Même si l’étude des créatures fantastiques et leur existence sont controversées aussi à cette époque, Calmet affirmait que les témoignages ne pouvaient être dus à la simple imagination. Et pour cause, les témoins étaient d’un fiabilité extrême, les détails bien trop pointus et cohérents.

L’une des plus célèbres histoires relatées dans les Dissertations de Calmet est celle d’Arnold Paole. Paole habitait dans un tout petit village serbe et était persuadé d’avoir été attaqué par un vampire. Alors, il fit ce qu’il était recommandé : il avala la poussière de la tombe du vampire présumé et se recouvrit de son sang. Paole n’était plus sous l’influence du vampire. Malheureusement, il mourut quelque temps après. Puis, il revint à la vie sortant de sous terre pour attaquer animaux et humains, selon le témoignage de villageois.

Des ongles, des cheveux et du sang

Dans ce cas, les chasseurs de vampires exhumaient leur cible présumée pour vérifier s’ils avaient bien à faire à un cas de vampirisme. L’histoire raconte que c’est ce qui arriva à la dépouille de Paole. En effet, lorsque les villageois ouvrirent le cercueil, son corps était étrangement intact. Ses cheveux, sa barbe et ses ongles avaient même poussé. Quant aux parois de son cercueil, elles étaient recouvertes de sang frais. Les villageois lui plantèrent alors un pieu en fer dans le cœur. Paole lâcha un cri de douleur et sa plaie se mit à saigner.
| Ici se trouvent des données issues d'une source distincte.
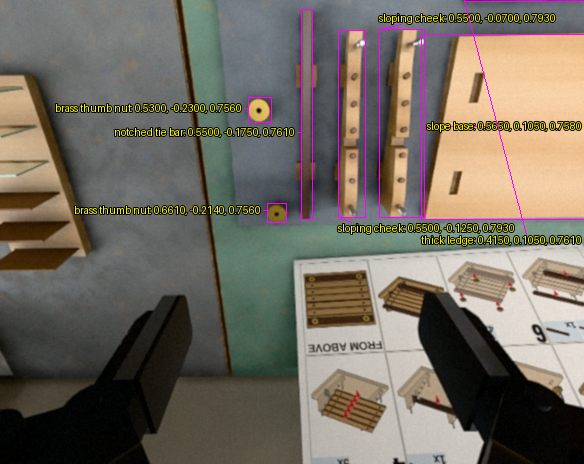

— Antoine Wiertz – L’inhumation précipitée / Wikimédia

L’inaltérabilité des corps était la preuve même du vampirisme. Calmet avait constaté que plusieurs mois, voire plusieurs années, après la mise en terre d’un corps, certains avait encore du « sang à l’état liquide, une chair intacte ainsi que des membres flexibles et pliables ».

DES EXPLICATIONS SCIENTIFIQUES MÉCONNUES À L’ÉPOQUE

Nous savons aujourd’hui que des corps peuvent être en parfait état même après des années passés sous terre. En effet, la saponification est un phénomène qui arrive dans les pays humides et froids, comme les pays d’Europe de l’Est. Le corps produit des acides gras qui le transforment en une sorte de savon, empêchent sa putréfaction et lui laissent une certaine flexibilité. De même, avec de basses températures, le sang peut rester fluide pendant trois à quatre jours.

Quant au cri émis par les « vampires », il ressemblait davantage à un son aigu survenant suite à la perforation de la cage thoracique. En traversant la gorge, le son donnait l’illusion d’être émis par une personne vivante, persuadant les villageois qu’ils venaient d’abattre un vampire. En ce qui concerne les ongles, les cheveux et la barbe, il faut savoir que la peau d’un cadavre se déshydrate, sèche. Et ce phénomène post mortem peut donner l’impression que les ongles et les cheveux ont continué de pousser.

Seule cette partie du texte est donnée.